Entonces, ¿qué, en nombre del cielo, estamos haciendo? Después de que
incontables miles han perecido en la atroz tragedia de Siria, de pronto
–ahora, luego de meses y años de prevaricación– nos molestan unos
cuantos cientos de muertos. Terrible. Inconcebible. Sí, es cierto. Pero
el trauma de esta guerra debió impulsarnos a la acción en 2011. Y en
2012. Pero ¿ahora? ¿Por qué?. Sospecho que sé la razón. Creo que el despiadado ejército de Bashar
Assad tal vez está ganando contra los rebeldes que armamos en secreto.
Con ayuda del Hezbolá libanés, el aliado de Irán en Líbano, el régimen
de Damasco destrozó a los rebeldes en Qusayr y quizá esté en el proceso
de acabar con ellos en el norte de Homs. Irán está profundamente
involucrado en proteger al gobierno sirio. Por tanto, una victoria de
Bashar es una victoria para Irán. Y Occidente no puede tolerar victorias
iraníes.
Y ya que estamos en el tema de la guerra, ¿qué pasó con esas
magníficas negociaciones israelí-palestinas de las que tanto alardeaba
John Kerry? Mientras expresamos angustia por los perversos ataques con
gas en Siria, la tierra de Palestina sigue siendo engullida. La política
del Likud israelí –seguir negociando la paz hasta que no quede nada de
Palestina– continúa a toda marcha, razón por la cual la pesadilla del
rey Abdalá de Jordania (mucho más potente que las armas de destrucción
masiva con las que soñábamos en 2003) sigue creciendo: que Palestina
acabará siendo en Jordania, no en Palestina.

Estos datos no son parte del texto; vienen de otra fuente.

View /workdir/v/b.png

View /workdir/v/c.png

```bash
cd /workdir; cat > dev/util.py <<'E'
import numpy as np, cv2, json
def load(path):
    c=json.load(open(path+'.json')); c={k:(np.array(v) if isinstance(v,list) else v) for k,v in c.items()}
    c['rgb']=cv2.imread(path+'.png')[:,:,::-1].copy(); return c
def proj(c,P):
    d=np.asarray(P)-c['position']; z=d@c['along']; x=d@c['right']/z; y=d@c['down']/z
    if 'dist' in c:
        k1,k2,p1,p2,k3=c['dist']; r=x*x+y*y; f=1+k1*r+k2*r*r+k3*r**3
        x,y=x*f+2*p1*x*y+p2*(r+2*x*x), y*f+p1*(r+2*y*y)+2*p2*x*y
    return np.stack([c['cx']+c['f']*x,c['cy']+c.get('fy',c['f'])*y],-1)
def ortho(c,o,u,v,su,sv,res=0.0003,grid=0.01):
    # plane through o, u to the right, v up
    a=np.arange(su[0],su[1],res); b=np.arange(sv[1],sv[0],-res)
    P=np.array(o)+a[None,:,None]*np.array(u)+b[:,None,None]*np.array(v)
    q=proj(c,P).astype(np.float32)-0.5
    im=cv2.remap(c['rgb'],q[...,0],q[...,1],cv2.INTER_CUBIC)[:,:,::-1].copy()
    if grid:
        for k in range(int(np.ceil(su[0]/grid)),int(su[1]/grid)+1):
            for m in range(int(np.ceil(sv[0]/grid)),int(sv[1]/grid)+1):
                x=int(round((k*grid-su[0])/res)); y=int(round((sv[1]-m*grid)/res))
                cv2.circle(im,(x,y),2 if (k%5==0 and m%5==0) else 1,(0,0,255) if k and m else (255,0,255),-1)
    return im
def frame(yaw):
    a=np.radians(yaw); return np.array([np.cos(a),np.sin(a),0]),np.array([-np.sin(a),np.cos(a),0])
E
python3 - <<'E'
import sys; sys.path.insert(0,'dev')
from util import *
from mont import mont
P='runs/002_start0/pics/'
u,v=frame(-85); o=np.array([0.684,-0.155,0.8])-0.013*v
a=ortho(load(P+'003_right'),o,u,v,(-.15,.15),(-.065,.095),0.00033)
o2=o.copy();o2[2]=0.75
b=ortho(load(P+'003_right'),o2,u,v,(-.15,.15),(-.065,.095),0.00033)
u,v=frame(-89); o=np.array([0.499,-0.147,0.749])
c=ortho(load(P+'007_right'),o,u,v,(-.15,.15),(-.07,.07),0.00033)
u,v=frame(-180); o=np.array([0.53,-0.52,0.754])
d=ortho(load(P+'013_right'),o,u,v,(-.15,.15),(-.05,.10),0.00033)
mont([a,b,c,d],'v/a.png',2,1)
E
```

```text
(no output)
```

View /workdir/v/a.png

Pero si hemos de creer a las tonterías que salen de Washington,
Londres, París y el resto del mundo civilizado, es sólo cuestión de
tiempo para que nuestra veloz y vengativa espada aniquile a los
damasquinos. Observar a los líderes del resto del mundo aplaudir esta
destrucción es tal vez la más dolorosa experiencia histórica que debe
soportar esta región. Y la más vergonzosa. Excepto porque también
estaremos atacando a musulmanes chiítas y sus aliados ante el aplauso de
musulmanes sunitas. Y de eso están hechas las guerras civiles.